C'est ce même souci de transparences et de responsabilité qui a conduit à la mise en place d'une procédure sur la levée du secret défense et à la création d'une commission indépendante.
Transformer notre défense est une tâche d'autant plus difficile qu'il convient de maintenir en permanence l'outil à son meilleur niveau opérationnel, prêt à l'emploi. A cet égard, je crains les sujétions particulières qui pèsent sur la Marine.
Elle assure la mise m oeuvre de la composante principale de la dissuasion ; par sa présence sur toutes les mers, elle contribue au rayonnement de la France et participe aux actions que commandent nos choix de politique étrangère.
La France dispose aujourd'hui d'une marine capable d'agir loin et dans la durée. Le Sous-marin LE TRIOMPHANT, entré récemment en service, le porte-avions CHARLES DE GAULLE, qui commencera bientôt ses essais à la mer, la modernisation de l'aéronautique navale sont la marque du renouvellement des capacités stratégiques de la Marine nationale. Ainsi avec les sous-marins nucléaires d'attaque, les bâtiments amphibies et les frégates de premier rang, la France possède, comme peu de grandes nations, toutes les composantes d'une marine à vocation océanique. Elle dispose des capacités nécessaires à la mise m oeuvre de notre politique de Défense : dissuasion, çrojecfiou de puissance, prévention et protection des approches maritimes.

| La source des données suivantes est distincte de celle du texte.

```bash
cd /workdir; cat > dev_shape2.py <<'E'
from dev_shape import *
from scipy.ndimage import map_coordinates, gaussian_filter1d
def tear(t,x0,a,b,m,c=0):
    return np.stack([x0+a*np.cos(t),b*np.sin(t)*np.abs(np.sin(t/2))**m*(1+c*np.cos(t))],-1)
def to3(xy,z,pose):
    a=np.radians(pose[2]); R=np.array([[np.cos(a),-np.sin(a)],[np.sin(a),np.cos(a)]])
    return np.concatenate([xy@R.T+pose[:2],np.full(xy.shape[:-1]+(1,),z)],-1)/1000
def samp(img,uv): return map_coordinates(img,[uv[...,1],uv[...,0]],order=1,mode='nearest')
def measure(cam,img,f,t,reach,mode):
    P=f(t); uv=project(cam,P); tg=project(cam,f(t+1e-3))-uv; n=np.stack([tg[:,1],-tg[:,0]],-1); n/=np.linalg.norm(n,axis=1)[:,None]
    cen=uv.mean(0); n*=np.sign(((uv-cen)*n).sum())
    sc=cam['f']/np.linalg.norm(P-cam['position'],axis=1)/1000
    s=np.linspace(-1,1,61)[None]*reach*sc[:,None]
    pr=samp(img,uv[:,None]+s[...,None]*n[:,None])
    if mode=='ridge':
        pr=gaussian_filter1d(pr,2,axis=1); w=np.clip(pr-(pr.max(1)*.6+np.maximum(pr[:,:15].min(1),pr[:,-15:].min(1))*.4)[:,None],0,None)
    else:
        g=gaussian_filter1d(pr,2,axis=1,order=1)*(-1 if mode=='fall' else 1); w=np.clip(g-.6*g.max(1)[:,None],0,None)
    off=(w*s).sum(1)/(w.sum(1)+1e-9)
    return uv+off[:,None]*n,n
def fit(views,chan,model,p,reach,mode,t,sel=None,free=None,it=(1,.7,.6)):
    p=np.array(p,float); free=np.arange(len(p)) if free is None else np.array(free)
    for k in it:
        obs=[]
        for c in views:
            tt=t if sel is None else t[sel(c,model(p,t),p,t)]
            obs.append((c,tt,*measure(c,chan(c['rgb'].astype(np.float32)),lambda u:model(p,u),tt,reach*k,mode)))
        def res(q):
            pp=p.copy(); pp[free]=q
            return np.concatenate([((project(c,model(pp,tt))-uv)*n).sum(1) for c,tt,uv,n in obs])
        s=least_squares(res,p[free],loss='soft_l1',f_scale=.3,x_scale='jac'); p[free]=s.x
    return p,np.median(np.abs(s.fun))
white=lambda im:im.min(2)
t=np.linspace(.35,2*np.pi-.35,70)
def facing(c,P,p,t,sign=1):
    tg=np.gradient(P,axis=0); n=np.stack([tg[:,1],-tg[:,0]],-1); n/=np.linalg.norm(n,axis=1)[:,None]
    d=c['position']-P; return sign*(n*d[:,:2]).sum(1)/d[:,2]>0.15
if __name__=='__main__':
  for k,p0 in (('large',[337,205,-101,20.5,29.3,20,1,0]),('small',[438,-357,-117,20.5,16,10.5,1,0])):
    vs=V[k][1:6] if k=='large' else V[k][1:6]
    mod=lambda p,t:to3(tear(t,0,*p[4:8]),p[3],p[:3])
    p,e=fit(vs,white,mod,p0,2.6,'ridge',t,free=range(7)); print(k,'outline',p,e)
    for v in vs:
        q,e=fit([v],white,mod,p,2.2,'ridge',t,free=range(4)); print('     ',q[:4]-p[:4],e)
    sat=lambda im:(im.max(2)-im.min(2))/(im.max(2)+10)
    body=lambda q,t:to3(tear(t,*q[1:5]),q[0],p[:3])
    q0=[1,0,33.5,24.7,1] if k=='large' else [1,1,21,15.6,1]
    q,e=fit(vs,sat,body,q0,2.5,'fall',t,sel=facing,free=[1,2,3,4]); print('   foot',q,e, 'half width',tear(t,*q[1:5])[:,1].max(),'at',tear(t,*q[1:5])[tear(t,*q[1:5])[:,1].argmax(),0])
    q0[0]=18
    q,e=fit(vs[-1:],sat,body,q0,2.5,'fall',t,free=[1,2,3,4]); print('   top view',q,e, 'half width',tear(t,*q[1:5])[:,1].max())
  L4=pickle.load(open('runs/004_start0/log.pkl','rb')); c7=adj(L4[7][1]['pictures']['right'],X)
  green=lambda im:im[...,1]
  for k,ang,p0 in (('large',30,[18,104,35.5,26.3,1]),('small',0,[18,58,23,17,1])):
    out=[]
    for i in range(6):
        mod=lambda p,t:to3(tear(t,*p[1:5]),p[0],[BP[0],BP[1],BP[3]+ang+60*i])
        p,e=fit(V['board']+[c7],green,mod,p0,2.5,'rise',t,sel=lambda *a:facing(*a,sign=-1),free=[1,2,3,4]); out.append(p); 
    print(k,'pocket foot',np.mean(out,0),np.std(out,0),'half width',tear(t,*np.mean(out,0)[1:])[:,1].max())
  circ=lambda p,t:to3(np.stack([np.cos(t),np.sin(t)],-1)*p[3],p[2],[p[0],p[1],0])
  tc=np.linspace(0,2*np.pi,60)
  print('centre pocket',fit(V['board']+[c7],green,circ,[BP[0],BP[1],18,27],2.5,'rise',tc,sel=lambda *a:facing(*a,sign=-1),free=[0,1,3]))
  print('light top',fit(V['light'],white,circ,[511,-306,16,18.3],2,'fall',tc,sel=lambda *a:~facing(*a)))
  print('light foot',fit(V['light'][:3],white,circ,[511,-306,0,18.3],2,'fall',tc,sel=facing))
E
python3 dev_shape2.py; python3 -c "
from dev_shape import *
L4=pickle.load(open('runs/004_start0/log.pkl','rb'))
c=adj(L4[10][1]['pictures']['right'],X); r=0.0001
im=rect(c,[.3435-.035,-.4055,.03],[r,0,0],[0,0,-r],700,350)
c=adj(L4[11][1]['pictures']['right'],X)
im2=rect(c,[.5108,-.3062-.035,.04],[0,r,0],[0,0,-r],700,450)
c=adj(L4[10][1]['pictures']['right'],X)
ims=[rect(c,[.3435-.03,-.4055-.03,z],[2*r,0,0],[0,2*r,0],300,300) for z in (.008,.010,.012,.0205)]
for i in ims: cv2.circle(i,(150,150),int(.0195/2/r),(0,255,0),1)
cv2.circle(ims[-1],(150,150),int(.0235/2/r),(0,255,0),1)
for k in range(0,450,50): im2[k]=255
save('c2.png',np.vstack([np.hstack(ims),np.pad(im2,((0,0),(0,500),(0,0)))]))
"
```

Dans un format bientôt réduit à 80 bâtiment, la cohérence de notre marine est assurée. Il faudra veiller à ce que cette cohérence soit à l'avenir préservée. La coopération et de nouvelles synergies avec nos partenaires européens ouvrent à cet égard des perspectives d'optimisation de nos capacités aéro-maritimes.
Alors que la France vit en paix et que nos concitoyens sont sans doute davantage préoccupés par les problèmes de chômage ou d'insécurité, il appartient aux responsables politiques, dans un monde qui n'est pas sans danger, de conserver, en l'ajustant, toute son efficacité à notre outil militaire.
Je fais appel à votre dynamisme et à cet esprit d'équipage qui est au coeur de votre métier pour assurer la réussite de cette transformation dont vous êtes les acteurs. J'ai cette volonté.
Je sais pouvoir compter sur la détermination de vos chefs et la force de votre engagement, individuel et collectif .
Les exigences de la mer, déterminent votre style de vie, fait de satisfactions intenses, mais aussi de contraintes, comme la solitude, l'inconfort ou l'éloignement. A cet égard, j'ai une pensée reconnaissante pour les familles et les proches des marins qui vivent aussi leur métier en supportant l'absence. Mais dans l'essence de votre métier, il y a le service exigeant de la Nation, avec sa part de risque et d'incertitude, qui en font la grandeur.
Je vous exprime la confiance du Gouvernement.